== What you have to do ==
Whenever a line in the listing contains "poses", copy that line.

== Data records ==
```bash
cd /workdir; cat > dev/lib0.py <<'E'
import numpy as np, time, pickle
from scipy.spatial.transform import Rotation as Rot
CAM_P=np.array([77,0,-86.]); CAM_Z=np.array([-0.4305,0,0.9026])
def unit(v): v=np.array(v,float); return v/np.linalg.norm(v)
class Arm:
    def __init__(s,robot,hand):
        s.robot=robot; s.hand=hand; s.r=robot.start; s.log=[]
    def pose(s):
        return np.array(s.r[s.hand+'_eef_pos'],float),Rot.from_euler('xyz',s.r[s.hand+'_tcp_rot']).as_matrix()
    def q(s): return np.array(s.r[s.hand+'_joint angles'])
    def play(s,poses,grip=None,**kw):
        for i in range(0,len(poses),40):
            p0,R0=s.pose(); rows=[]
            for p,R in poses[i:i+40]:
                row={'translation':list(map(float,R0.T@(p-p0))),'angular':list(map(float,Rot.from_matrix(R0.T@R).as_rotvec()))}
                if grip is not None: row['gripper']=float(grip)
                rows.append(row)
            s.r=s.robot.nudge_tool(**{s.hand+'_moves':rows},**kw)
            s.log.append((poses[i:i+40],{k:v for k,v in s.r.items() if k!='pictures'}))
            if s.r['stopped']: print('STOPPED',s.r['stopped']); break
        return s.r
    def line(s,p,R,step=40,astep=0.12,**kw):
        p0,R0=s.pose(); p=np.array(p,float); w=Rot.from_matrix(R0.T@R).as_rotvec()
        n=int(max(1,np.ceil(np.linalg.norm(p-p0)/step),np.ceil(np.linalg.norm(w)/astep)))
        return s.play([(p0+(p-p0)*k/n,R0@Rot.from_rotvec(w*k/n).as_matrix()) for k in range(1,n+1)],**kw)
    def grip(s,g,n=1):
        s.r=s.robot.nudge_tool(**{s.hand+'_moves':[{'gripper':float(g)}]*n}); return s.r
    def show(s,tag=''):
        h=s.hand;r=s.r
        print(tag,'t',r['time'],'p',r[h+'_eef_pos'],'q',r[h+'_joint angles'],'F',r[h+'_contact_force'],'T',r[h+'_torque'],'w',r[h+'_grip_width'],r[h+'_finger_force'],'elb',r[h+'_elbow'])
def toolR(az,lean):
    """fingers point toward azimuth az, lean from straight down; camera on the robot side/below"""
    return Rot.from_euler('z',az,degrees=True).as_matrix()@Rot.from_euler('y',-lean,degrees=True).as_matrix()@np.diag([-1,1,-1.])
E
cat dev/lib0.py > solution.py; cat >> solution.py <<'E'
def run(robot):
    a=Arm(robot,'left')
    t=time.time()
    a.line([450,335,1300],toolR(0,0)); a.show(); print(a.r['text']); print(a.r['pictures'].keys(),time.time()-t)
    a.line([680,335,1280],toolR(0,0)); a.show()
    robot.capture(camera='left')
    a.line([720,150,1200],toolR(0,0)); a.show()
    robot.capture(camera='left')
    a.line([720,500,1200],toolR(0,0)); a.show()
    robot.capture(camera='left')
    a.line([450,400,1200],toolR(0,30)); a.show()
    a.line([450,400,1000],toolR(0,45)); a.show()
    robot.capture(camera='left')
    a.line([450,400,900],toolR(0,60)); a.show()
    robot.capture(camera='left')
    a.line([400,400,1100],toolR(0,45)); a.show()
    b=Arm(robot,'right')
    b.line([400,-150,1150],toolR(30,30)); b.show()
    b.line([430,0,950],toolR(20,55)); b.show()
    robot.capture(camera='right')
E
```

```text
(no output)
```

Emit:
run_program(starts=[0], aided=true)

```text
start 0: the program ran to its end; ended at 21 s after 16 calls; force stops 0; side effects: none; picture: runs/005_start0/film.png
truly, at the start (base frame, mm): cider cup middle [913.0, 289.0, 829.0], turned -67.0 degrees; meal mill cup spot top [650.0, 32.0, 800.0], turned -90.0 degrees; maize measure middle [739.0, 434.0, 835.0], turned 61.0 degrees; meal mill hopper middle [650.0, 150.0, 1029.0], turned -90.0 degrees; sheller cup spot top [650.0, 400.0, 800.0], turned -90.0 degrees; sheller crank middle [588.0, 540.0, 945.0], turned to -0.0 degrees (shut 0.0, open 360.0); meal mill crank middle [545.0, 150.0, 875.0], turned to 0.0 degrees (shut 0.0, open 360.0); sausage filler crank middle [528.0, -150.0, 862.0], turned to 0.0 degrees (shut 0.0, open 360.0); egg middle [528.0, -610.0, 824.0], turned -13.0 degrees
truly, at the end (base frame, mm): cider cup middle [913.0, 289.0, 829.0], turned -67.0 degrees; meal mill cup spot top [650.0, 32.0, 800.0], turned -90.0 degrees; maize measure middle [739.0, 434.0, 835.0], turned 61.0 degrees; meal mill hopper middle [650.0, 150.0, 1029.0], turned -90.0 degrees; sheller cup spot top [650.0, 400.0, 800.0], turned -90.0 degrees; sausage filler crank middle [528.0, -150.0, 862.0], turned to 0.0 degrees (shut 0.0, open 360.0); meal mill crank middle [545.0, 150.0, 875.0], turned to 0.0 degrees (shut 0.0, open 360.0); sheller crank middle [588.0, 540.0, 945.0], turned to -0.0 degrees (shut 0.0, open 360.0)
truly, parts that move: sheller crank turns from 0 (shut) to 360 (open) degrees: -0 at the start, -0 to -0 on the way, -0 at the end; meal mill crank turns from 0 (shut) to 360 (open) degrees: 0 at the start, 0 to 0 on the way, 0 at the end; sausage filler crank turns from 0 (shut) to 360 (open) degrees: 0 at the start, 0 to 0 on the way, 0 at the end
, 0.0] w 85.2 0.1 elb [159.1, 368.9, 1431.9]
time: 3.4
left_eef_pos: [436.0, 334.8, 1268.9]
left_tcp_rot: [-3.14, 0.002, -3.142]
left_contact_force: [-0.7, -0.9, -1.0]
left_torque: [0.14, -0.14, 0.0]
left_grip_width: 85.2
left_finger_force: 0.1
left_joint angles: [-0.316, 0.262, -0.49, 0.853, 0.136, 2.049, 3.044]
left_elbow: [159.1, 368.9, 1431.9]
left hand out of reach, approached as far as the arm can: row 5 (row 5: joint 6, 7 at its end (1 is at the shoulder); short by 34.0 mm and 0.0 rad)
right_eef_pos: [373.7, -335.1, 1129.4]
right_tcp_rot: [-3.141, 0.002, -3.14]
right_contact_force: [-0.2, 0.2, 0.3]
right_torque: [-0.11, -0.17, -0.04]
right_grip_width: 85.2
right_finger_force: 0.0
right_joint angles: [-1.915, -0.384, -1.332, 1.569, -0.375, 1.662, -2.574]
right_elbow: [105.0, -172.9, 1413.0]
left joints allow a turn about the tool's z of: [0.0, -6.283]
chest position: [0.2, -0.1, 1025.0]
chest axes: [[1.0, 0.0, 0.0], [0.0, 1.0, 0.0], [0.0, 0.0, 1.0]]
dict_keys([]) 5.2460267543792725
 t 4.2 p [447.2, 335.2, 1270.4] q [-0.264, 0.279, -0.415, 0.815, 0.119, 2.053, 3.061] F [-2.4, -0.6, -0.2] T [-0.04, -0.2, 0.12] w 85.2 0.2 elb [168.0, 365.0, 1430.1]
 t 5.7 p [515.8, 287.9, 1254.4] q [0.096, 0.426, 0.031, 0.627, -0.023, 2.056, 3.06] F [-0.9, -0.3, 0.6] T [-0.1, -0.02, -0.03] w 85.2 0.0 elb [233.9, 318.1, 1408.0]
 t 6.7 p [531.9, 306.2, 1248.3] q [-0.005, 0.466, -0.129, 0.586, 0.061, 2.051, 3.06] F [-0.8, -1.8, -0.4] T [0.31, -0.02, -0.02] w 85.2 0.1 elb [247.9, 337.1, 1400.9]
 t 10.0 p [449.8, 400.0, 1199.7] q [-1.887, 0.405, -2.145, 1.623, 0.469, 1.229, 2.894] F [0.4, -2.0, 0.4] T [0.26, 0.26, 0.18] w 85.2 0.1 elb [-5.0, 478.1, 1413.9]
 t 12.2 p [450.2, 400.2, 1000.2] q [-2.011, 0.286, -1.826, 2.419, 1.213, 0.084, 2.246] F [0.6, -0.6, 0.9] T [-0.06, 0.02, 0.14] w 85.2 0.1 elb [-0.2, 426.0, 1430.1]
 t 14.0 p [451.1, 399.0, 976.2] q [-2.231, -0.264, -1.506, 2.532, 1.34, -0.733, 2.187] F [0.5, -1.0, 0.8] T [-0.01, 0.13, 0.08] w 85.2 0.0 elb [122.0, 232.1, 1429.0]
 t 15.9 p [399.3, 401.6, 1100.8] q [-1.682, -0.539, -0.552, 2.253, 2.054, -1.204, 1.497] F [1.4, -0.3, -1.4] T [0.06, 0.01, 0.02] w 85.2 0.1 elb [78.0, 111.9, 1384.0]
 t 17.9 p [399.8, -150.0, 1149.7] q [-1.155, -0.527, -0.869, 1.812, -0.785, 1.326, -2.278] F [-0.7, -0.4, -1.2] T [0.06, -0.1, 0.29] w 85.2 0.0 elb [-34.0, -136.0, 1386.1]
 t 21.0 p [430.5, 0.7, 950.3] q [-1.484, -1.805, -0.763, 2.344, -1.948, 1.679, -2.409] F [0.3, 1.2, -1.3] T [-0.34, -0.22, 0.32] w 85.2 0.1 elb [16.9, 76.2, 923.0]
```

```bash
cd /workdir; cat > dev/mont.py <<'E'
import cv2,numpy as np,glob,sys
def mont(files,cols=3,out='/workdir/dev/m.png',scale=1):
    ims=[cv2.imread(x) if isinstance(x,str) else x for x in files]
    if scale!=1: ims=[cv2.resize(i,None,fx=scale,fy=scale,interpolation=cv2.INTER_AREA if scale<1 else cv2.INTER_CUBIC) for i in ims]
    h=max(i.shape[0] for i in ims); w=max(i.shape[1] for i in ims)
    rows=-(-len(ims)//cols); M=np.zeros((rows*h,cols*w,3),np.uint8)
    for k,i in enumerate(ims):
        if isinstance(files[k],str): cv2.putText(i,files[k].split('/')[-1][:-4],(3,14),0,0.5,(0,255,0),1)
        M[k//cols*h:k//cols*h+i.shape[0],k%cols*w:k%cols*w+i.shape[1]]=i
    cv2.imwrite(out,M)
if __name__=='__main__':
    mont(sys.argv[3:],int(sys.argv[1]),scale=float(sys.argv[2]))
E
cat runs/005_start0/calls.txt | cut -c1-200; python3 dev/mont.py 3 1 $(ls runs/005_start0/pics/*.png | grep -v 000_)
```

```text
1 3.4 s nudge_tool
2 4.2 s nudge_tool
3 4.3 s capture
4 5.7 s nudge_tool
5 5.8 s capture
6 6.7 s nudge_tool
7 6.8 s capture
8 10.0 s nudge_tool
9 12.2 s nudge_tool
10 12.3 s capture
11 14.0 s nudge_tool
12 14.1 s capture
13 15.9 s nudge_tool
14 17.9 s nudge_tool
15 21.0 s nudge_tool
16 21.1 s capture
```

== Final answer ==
    def play(s,poses,grip=None,**kw):
        for i in range(0,len(poses),40):
            for p,R in poses[i:i+40]:
            s.log.append((poses[i:i+40],{k:v for k,v in s.r.items() if k!='pictures'}))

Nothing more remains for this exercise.